Is Integral is considered defined even when one method gives defined results and other undefined results
In the $\frac{0}{0}$ case, we can apply L'Hôpital's rule to obtain $$lim_{t\to 0}\frac{e^{tB}-e^{tA}}{t}=lim_{t\to 0}\frac{Be^{tB}-Ae^{tA}}{1}=B-A$$ so the two results agree. If we integral a continuous function of two variables with respect to one variable, the result should be a continuous function of the other.

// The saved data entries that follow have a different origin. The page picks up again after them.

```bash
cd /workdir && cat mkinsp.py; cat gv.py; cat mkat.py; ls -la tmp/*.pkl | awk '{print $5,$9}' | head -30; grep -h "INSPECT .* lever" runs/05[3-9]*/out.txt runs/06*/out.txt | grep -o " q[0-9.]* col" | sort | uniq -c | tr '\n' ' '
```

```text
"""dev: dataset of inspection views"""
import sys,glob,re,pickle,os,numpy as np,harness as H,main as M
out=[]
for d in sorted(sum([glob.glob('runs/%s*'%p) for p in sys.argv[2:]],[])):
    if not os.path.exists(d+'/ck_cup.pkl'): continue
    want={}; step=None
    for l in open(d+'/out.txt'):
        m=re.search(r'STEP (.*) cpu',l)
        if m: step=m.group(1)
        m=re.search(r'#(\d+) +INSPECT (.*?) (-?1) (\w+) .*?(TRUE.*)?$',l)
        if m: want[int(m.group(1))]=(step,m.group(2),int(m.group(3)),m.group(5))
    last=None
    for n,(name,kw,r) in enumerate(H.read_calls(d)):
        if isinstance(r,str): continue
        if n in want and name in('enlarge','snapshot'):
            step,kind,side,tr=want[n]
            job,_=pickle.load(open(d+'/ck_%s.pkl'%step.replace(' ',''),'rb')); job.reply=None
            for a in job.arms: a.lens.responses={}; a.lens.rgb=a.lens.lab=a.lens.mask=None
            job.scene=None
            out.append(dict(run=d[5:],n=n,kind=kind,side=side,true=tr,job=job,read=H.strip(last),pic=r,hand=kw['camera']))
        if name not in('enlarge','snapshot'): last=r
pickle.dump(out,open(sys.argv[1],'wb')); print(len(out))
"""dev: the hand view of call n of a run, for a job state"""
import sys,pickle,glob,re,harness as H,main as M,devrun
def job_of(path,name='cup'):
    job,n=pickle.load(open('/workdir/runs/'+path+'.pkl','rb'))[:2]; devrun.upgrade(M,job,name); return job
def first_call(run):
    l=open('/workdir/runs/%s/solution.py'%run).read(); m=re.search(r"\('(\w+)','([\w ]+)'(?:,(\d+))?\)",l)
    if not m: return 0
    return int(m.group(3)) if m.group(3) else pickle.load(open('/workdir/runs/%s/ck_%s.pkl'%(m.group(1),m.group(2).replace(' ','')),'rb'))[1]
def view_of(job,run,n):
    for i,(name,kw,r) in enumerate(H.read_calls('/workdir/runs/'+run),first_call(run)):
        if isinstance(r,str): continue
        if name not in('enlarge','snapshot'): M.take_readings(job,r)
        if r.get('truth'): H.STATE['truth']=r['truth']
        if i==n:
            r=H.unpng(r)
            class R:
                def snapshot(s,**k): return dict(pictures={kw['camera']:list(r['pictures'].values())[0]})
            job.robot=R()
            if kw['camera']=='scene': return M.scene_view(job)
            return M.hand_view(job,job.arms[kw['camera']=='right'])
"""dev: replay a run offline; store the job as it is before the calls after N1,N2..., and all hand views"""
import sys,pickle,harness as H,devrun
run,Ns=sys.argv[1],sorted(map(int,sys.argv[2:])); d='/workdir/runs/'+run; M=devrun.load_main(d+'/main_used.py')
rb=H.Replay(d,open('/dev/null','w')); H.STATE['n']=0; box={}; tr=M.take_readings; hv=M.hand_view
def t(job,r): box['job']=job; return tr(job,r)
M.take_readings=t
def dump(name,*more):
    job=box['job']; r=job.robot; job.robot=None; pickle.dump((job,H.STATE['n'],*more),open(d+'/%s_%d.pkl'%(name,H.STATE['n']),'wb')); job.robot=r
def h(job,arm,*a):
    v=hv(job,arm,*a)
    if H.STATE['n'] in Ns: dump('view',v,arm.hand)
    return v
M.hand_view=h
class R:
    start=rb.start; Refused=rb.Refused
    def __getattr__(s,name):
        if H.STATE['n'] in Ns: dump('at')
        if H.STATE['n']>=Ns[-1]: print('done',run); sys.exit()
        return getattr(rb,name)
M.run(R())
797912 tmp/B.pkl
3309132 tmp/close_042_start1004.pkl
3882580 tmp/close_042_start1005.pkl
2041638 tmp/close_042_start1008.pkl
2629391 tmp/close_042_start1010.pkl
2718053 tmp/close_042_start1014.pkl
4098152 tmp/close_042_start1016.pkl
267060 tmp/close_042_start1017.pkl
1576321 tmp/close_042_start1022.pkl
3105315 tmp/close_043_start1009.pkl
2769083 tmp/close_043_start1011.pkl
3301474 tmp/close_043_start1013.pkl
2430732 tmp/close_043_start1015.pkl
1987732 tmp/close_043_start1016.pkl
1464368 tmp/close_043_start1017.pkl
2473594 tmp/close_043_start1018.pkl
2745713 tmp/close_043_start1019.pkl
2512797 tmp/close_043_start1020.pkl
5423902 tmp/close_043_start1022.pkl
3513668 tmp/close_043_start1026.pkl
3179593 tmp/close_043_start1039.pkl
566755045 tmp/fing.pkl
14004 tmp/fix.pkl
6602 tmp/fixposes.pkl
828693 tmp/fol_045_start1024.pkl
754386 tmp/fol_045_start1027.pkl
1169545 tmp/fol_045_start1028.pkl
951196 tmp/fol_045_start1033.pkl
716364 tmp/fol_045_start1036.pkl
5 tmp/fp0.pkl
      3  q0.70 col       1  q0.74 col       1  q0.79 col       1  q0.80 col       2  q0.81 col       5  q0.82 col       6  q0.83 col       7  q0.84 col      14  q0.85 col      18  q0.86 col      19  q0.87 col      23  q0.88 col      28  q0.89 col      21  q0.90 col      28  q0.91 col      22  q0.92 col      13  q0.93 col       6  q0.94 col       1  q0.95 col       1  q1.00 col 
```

In general, if $F(t)=\int_a^b f(t,x)dx$, we would define, for fixed $t_0$, $F(t_0)=\int_a^b f(t_0,x)dx$ rather than evaluating for general $t$ and then setting $t=t_0$. But assuming $f$ is sufficiently nice, them the two will agree so long as we take limits
You are using the formula $\int e^{tx}\, dx = \frac{e^{tx}}{t} + C$, but this rule is not valid when $t=0$. You should actually use
$$\int e^{tx}\, dx = \begin{cases} \frac{e^{tx}}{t} + C &\text{ if } t \neq 0 \\ x + C &\text{ if } t = 0.\\ \end{cases}$$
Then the two results are the same. In general, when you use a formula involving a division be aware that the formula will not be valid when the denominator is $0$. This is often an unstated assumption, so you should check if both sides a given equation are undefined or not in that case.